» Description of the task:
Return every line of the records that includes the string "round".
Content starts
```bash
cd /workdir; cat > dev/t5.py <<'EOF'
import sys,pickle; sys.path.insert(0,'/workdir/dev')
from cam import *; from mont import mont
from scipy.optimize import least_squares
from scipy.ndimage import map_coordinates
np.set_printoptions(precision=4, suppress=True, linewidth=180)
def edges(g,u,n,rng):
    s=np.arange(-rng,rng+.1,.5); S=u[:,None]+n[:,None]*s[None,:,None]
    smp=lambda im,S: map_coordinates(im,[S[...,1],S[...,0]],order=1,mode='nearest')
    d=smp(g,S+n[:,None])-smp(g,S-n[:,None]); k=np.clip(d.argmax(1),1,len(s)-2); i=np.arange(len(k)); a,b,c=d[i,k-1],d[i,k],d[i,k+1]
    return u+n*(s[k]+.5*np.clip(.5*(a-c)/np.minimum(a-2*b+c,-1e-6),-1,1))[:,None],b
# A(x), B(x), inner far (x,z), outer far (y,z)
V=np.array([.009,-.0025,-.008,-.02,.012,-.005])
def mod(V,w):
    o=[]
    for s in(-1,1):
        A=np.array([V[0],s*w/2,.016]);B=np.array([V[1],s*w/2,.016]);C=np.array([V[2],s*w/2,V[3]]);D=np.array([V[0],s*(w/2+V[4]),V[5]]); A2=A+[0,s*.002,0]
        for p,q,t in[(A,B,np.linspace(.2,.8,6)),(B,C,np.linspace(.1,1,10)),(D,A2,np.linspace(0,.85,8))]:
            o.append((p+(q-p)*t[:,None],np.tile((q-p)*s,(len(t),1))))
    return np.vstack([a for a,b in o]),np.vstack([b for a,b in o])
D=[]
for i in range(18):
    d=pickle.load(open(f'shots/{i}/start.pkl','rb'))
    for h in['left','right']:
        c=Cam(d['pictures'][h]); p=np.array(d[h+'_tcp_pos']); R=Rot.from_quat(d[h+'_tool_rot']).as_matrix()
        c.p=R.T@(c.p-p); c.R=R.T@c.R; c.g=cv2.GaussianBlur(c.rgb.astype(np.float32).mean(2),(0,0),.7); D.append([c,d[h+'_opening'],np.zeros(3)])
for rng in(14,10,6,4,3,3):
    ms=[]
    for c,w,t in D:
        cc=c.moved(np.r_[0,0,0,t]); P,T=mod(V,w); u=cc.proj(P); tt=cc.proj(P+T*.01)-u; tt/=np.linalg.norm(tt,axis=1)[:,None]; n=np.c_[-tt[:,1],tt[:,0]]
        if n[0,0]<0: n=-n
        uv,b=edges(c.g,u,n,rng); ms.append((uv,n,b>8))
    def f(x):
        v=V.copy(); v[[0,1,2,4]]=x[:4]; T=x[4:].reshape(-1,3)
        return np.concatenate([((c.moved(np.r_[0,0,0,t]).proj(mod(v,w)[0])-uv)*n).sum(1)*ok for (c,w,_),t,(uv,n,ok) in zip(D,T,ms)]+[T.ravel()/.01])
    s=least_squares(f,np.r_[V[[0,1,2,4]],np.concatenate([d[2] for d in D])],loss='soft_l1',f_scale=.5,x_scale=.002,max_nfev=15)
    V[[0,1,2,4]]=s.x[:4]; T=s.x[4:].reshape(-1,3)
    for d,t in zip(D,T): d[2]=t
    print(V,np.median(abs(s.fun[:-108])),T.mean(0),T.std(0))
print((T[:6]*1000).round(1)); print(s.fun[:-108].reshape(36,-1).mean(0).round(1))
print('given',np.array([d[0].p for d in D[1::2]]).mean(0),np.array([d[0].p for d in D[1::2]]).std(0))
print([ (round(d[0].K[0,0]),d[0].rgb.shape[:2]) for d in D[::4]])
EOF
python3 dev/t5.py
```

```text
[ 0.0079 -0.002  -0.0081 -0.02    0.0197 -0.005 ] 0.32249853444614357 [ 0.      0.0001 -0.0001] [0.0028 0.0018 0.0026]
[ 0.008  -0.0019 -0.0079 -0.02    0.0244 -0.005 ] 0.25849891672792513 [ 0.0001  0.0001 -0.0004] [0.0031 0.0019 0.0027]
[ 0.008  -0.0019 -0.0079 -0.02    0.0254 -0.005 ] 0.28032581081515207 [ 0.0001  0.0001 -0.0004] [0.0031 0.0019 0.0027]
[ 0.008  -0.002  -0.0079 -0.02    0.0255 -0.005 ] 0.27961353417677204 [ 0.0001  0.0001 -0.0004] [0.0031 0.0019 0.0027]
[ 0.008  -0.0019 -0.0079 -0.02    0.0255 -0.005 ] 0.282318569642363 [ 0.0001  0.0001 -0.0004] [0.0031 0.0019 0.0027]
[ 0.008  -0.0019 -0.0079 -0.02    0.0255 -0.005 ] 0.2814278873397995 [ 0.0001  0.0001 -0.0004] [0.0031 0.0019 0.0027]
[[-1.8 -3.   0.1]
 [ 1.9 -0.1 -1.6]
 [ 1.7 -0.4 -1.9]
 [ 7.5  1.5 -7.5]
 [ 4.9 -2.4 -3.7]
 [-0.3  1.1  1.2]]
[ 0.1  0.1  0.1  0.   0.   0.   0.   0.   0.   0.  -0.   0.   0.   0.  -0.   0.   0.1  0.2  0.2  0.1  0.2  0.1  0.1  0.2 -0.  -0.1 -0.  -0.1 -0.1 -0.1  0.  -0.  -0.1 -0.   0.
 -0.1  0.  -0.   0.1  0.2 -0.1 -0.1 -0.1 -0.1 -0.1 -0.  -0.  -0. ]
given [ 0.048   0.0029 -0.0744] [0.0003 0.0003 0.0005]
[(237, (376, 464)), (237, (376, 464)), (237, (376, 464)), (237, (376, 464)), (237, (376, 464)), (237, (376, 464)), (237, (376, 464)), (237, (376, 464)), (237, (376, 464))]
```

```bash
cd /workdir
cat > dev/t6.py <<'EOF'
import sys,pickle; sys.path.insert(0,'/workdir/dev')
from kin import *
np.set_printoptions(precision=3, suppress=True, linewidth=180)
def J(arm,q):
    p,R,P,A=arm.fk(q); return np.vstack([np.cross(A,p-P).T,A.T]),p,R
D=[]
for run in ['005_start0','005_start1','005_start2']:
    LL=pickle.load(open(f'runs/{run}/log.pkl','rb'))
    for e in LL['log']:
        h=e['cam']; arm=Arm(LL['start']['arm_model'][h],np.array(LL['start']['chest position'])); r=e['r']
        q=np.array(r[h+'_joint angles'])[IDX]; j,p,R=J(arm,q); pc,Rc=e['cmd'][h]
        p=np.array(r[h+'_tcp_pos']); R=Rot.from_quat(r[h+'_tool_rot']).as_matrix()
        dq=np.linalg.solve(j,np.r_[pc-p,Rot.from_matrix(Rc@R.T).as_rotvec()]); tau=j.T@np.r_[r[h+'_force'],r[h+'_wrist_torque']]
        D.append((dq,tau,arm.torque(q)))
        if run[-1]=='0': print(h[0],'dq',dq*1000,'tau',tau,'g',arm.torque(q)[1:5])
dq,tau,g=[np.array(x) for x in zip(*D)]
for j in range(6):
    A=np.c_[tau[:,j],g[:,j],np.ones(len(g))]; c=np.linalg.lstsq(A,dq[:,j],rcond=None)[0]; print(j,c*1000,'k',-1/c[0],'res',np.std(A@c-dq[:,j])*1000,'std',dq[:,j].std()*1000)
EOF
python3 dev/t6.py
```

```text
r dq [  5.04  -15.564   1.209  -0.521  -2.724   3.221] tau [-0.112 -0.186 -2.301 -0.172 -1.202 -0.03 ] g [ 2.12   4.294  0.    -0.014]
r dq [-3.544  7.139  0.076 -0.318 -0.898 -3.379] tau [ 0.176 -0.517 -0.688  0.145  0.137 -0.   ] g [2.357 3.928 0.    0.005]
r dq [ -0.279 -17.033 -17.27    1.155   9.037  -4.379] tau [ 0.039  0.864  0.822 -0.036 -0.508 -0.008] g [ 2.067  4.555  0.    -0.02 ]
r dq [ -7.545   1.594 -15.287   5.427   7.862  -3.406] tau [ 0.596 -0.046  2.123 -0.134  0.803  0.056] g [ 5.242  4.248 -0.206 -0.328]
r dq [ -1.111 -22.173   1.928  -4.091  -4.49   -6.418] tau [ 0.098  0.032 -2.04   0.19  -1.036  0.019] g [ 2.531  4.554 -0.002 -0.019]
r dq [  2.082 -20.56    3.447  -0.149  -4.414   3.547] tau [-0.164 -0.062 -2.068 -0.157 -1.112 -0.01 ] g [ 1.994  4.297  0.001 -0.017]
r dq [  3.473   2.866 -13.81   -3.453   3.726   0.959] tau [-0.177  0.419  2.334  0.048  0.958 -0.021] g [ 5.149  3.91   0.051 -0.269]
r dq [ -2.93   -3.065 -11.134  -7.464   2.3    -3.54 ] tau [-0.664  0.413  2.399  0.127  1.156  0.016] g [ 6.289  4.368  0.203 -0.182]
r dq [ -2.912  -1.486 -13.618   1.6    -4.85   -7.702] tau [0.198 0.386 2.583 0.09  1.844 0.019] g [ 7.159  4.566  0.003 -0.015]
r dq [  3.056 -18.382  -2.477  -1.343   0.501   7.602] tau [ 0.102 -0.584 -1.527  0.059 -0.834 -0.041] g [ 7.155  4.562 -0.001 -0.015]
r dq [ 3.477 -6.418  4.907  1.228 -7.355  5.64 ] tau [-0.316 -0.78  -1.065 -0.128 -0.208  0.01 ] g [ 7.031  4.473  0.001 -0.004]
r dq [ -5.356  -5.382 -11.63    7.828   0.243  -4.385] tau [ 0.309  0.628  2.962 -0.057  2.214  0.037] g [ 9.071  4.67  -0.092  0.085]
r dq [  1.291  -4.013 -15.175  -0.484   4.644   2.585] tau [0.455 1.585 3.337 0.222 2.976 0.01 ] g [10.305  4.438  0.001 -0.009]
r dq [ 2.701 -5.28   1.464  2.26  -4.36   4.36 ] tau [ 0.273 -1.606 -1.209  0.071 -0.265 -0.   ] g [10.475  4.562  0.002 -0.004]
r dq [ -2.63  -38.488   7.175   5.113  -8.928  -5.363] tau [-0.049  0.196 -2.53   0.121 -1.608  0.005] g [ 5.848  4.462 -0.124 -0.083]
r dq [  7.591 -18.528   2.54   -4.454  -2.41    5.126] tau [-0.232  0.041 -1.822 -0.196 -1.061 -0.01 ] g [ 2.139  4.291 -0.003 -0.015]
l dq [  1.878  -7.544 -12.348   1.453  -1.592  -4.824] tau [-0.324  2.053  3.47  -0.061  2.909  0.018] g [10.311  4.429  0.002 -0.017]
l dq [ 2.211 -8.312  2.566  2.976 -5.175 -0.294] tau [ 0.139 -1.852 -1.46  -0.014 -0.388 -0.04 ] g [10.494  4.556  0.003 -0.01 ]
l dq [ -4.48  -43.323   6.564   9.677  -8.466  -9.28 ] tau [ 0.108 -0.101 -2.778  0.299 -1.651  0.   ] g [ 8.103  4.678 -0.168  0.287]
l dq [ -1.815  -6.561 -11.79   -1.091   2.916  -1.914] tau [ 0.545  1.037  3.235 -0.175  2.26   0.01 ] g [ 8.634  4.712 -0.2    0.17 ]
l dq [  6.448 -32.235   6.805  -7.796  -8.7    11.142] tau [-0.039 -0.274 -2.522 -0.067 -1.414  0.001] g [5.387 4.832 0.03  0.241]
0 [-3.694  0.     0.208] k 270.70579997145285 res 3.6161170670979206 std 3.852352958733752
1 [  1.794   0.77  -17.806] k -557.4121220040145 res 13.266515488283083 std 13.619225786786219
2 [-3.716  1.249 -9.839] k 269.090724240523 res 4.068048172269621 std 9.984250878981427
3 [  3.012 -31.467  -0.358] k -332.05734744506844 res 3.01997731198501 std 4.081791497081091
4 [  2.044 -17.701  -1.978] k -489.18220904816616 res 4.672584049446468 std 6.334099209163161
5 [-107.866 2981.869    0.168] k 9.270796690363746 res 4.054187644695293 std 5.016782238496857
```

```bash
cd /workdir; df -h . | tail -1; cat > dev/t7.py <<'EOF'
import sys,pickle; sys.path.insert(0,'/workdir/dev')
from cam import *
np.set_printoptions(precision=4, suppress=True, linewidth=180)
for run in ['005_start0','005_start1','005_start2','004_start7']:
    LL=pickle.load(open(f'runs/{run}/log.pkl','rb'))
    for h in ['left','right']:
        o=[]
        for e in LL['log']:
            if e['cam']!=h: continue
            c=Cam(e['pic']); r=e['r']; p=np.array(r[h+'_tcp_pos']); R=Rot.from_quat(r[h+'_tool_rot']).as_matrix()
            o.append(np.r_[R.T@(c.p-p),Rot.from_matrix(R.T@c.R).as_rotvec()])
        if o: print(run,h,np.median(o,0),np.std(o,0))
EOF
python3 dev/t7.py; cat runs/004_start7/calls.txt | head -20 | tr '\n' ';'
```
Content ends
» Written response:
print((T[:6]*1000).round(1)); print(s.fun[:-108].reshape(36,-1).mean(0).round(1))
print([ (round(d[0].K[0,0]),d[0].rgb.shape[:2]) for d in D[::4]])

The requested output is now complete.